Women make up eight percent of the overall engineering workforce in the United States. That's 113,100 women employed compared to the 1.06 million men who occupy the field, said the National Science Foundation.

"There aren't too many role models for girls in the engineering field," said Ellen Momson, director of Women and Minorities in Engineering Program.

Nationwide, women make up 18 percent of undergraduate students in engineering colleges. In contrast, in 1979 the enrollment rate was 12 percent according to the National Science Foundation. These numbers do not exclusively include women who graduate with an engineering degree.

The numbers of women participating in engineering have increased over the past three decades, but only by six percent.

"I remember my experience as an engineering student in the late 1970s. I was one of the first women to go through University of British Columbia's mechanical engineering program," said Katharine Hunter-Zaworski, director of the National Center for Accessible Transportation. "It was like a boys' club."

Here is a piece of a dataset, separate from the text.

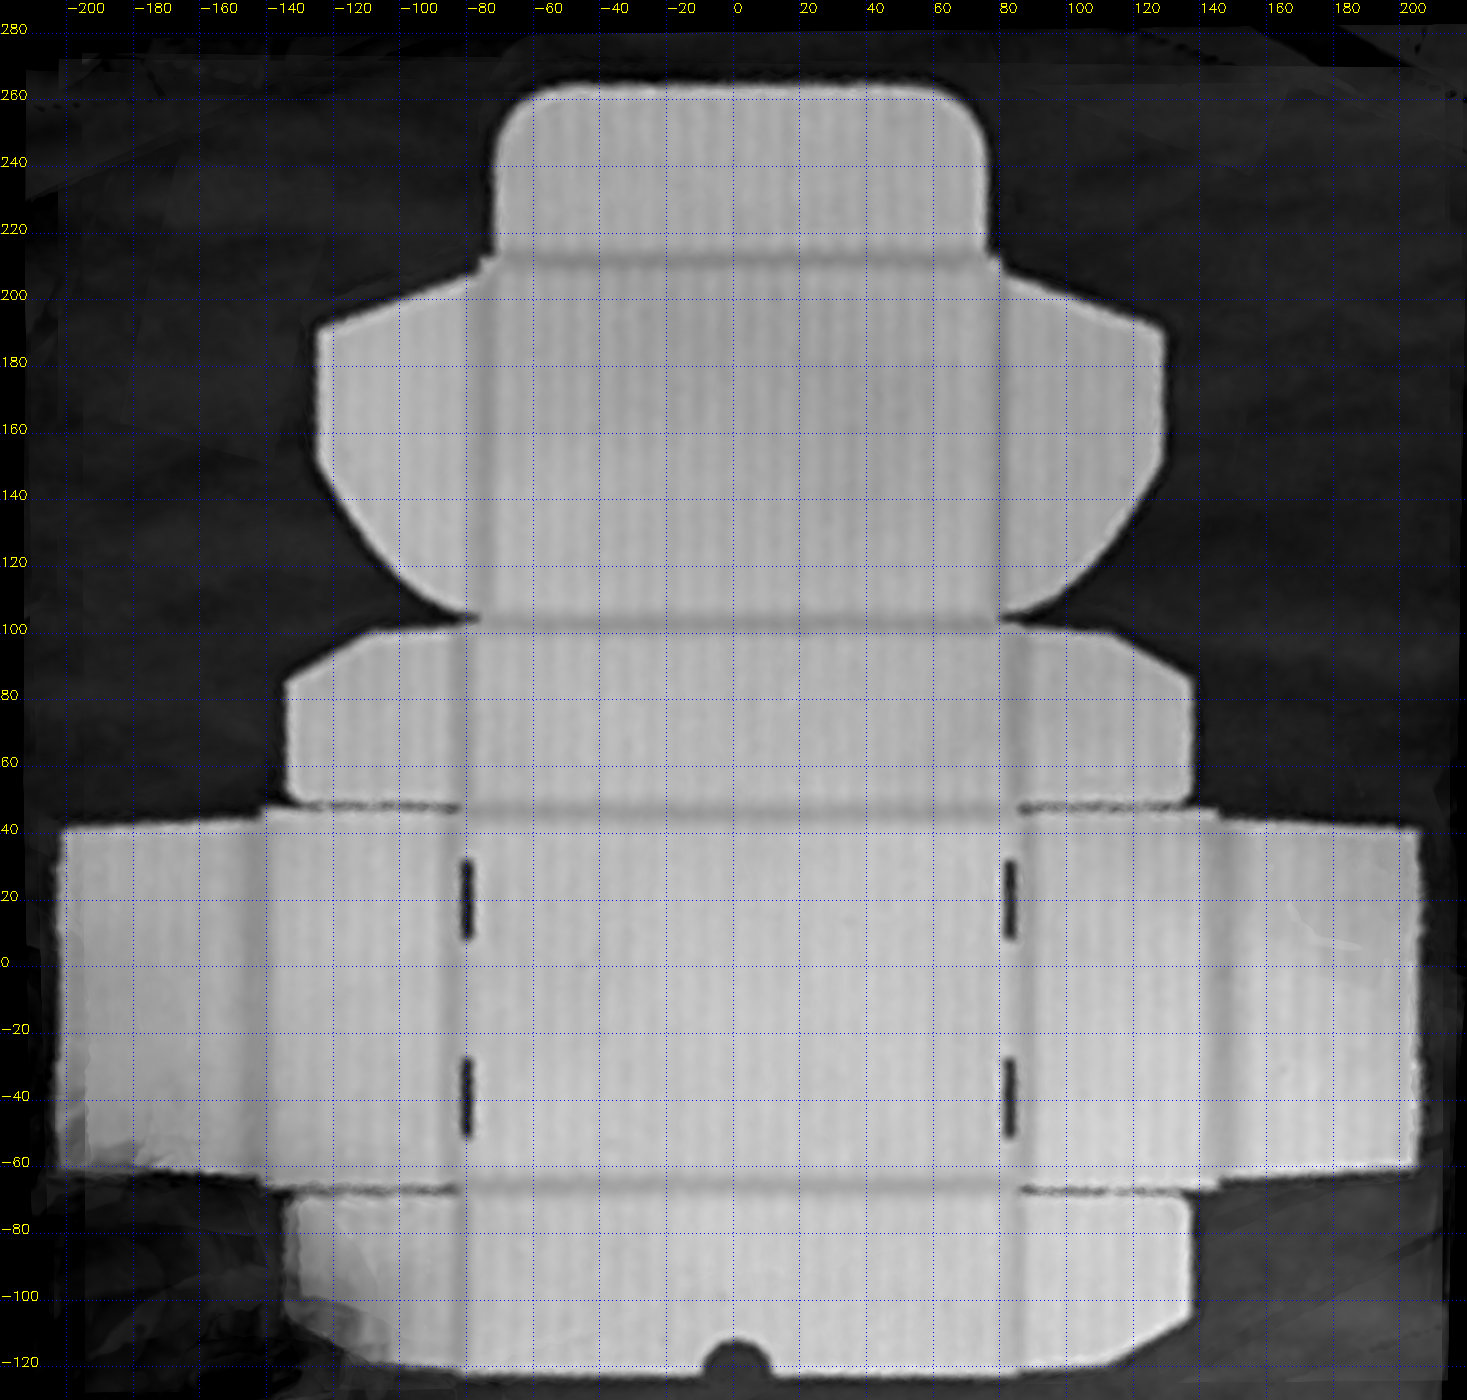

"The classroom environment was not the most comfortable one. Most of the male professors and students were not respectful," Hunter-Zaworski said.

"I think that now, especially this campus, has focused more on retention and recruitment," Hunter-Zaworski said.

Engineering is a broad field and OSU's College of Engineering includes eight departments.

"We have close to 40 percent of students in the biological and ecological, and chemical engineering departments that are women," Momson said. "Our entering freshman class this fall term was also 40 percent larger in the number of women enrolled."

"We've seen that environmental, biological, and chemical disciplines have always attracted more women than physical or mechanical fields," said Christine Kelly, associate professor in OSU's Chemical Engineering department.

"I don't know if I'd call it a trend but I think women are drawn to the biological and chemical disciplines because they are viewed as people professions," Momson said. "Women may feel like they can make a bigger difference in our society through medicine or environmental research."